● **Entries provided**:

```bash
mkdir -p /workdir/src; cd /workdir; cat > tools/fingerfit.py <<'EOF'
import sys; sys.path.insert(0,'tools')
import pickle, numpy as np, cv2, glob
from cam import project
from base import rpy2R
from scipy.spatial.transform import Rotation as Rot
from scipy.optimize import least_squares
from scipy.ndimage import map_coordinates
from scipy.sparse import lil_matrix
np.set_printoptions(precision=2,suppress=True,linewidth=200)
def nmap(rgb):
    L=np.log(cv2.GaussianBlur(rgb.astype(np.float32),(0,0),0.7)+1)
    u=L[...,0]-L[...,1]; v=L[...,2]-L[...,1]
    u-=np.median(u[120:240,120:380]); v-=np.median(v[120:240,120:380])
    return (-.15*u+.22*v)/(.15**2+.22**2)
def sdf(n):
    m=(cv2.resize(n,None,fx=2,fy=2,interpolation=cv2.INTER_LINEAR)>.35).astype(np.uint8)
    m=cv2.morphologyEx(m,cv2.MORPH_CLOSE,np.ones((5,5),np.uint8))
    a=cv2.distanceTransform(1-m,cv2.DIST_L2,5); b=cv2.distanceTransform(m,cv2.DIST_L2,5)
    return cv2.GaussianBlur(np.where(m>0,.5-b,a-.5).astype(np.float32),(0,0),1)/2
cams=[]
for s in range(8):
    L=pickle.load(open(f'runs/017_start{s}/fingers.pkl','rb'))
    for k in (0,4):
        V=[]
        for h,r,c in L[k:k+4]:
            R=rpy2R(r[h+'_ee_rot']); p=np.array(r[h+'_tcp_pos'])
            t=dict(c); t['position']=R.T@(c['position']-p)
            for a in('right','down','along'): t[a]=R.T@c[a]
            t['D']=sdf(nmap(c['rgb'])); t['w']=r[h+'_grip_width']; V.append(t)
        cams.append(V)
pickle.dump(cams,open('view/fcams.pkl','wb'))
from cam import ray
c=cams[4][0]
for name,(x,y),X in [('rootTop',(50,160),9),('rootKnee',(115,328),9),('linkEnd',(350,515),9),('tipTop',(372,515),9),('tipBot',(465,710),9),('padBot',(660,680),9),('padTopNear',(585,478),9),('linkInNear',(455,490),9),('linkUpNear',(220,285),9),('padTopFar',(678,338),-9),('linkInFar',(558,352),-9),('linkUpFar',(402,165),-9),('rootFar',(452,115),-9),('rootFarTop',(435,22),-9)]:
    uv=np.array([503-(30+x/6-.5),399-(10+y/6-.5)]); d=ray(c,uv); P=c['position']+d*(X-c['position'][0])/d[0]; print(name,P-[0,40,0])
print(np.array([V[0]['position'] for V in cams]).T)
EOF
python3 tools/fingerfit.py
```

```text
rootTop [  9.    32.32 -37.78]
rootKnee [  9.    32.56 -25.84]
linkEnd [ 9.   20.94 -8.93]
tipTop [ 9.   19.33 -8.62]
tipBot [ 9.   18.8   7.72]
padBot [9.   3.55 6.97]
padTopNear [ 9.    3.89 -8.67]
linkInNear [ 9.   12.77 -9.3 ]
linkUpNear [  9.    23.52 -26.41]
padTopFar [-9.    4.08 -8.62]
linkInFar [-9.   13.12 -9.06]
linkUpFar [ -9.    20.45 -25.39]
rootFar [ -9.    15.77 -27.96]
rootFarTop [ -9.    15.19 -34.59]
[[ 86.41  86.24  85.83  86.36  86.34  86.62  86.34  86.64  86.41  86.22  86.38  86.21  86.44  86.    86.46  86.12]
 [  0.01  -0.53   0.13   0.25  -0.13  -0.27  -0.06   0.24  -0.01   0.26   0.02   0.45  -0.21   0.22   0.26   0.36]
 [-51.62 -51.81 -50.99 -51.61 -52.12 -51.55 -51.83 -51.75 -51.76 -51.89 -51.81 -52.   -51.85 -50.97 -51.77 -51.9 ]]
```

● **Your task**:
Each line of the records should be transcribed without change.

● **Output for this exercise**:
```bash
mkdir -p /workdir/src; cd /workdir; cat > tools/fingerfit.py <<'EOF'
import sys; sys.path.insert(0,'tools')
import pickle, numpy as np, cv2, glob
from cam import project
from base import rpy2R
from scipy.spatial.transform import Rotation as Rot
from scipy.optimize import least_squares
from scipy.ndimage import map_coordinates
from scipy.sparse import lil_matrix
np.set_printoptions(precision=2,suppress=True,linewidth=200)
def nmap(rgb):
    L=np.log(cv2.GaussianBlur(rgb.astype(np.float32),(0,0),0.7)+1)
    u=L[...,0]-L[...,1]; v=L[...,2]-L[...,1]
    u-=np.median(u[120:240,120:380]); v-=np.median(v[120:240,120:380])
    return (-.15*u+.22*v)/(.15**2+.22**2)
def sdf(n):
    m=(cv2.resize(n,None,fx=2,fy=2,interpolation=cv2.INTER_LINEAR)>.35).astype(np.uint8)
    m=cv2.morphologyEx(m,cv2.MORPH_CLOSE,np.ones((5,5),np.uint8))
    a=cv2.distanceTransform(1-m,cv2.DIST_L2,5); b=cv2.distanceTransform(m,cv2.DIST_L2,5)
    return cv2.GaussianBlur(np.where(m>0,.5-b,a-.5).astype(np.float32),(0,0),1)/2
cams=[]
for s in range(8):
    L=pickle.load(open(f'runs/017_start{s}/fingers.pkl','rb'))
    for k in (0,4):
        V=[]
        for h,r,c in L[k:k+4]:
            R=rpy2R(r[h+'_ee_rot']); p=np.array(r[h+'_tcp_pos'])
            t=dict(c); t['position']=R.T@(c['position']-p)
            for a in('right','down','along'): t[a]=R.T@c[a]
            t['D']=sdf(nmap(c['rgb'])); t['w']=r[h+'_grip_width']; V.append(t)
        cams.append(V)
pickle.dump(cams,open('view/fcams.pkl','wb'))
from cam import ray
c=cams[4][0]
for name,(x,y),X in [('rootTop',(50,160),9),('rootKnee',(115,328),9),('linkEnd',(350,515),9),('tipTop',(372,515),9),('tipBot',(465,710),9),('padBot',(660,680),9),('padTopNear',(585,478),9),('linkInNear',(455,490),9),('linkUpNear',(220,285),9),('padTopFar',(678,338),-9),('linkInFar',(558,352),-9),('linkUpFar',(402,165),-9),('rootFar',(452,115),-9),('rootFarTop',(435,22),-9)]:
    uv=np.array([503-(30+x/6-.5),399-(10+y/6-.5)]); d=ray(c,uv); P=c['position']+d*(X-c['position'][0])/d[0]; print(name,P-[0,40,0])
print(np.array([V[0]['position'] for V in cams]).T)
EOF
python3 tools/fingerfit.py
```

```text
rootTop [  9.    32.32 -37.78]
rootKnee [  9.    32.56 -25.84]
linkEnd [ 9.   20.94 -8.93]
tipTop [ 9.   19.33 -8.62]
tipBot [ 9.   18.8   7.72]
padBot [9.   3.55 6.97]
padTopNear [ 9.    3.89 -8.67]
linkInNear [ 9.   12.77 -9.3 ]
linkUpNear [  9.    23.52 -26.41]
padTopFar [-9.    4.08 -8.62]
linkInFar [-9.   13.12 -9.06]
linkUpFar [ -9.    20.45 -25.39]
rootFar [ -9.    15.77 -27.96]
rootFarTop [ -9.    15.19 -34.59]
[[ 86.41  86.24  85.83  86.36  86.34  86.62  86.34  86.64  86.41  86.22  86.38  86.21  86.44  86.    86.46  86.12]
 [  0.01  -0.53   0.13   0.25  -0.13  -0.27  -0.06   0.24  -0.01   0.26   0.02   0.45  -0.21   0.22   0.26   0.36]
 [-51.62 -51.81 -50.99 -51.61 -52.12 -51.55 -51.83 -51.75 -51.76 -51.89 -51.81 -52.   -51.85 -50.97 -51.77 -51.9 ]]
```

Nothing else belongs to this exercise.